El padre Donovan no respondió. Me miró a los ojos. Tiré del lazo.
—¿Comprende? —repetí, en voz algo más baja.
Esta vez asintió con la cabeza. Llevó una mano hacia el lazo, sin saber qué sucedería si intentaba aflojarlo. La cara se le estaba poniendo morada.
Aflojé la presión.
—Sea buen chico —dije— y vivirá más.
Inspiró con fuerza. Oí cómo el aire le rasgaba la garganta.
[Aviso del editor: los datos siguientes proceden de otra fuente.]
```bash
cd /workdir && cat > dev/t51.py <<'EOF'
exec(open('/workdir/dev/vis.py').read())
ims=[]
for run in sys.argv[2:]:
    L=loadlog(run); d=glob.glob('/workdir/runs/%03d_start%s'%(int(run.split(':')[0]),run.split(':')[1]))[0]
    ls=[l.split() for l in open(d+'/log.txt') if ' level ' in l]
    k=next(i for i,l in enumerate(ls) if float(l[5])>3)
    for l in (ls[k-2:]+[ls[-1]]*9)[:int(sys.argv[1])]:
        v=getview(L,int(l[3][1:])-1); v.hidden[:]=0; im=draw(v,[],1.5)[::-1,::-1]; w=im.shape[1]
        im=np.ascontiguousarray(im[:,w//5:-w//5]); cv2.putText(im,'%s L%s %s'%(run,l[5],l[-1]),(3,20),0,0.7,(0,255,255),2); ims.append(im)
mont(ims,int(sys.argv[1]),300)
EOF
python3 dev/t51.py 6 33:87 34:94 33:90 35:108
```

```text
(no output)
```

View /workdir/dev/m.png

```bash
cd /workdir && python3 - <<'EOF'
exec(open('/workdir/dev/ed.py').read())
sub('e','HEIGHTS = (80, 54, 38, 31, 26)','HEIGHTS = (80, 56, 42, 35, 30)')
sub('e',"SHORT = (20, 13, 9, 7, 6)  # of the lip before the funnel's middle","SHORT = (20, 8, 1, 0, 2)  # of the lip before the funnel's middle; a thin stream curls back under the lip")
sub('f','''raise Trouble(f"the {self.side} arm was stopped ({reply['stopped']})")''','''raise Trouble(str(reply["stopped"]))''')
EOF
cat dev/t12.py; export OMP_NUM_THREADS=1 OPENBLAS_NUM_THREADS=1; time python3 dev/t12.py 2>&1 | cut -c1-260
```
Tosió y volvió a respirar. Pero se mantuvo quieto y no intentó huir.
Perfecto.
Nos fuimos. El padre Donovan siguió mis indicaciones, sin trucos ni vacilaciones. Nos dirigimos hacia el sur cruzando Florida City y tomamos la carretera de Card Sound. Podía jurar que aquella carretera le ponía nervioso, pero no puso objeción alguna. No intentó hablar conmigo. Mantuvo ambas manos sobre el volante, pálidas y tan tensas que los nudillos resaltaban. También esto era perfecto.
Seguimos hacia el sur durante otros cinco minutos sin más ruido que el zumbido de las ruedas, y el viento, y la gran luna que tocaba esa poderosa música por mis venas, mientras el vigilante, atento, se reía en silencio en el fragor del alterado pulso de la noche.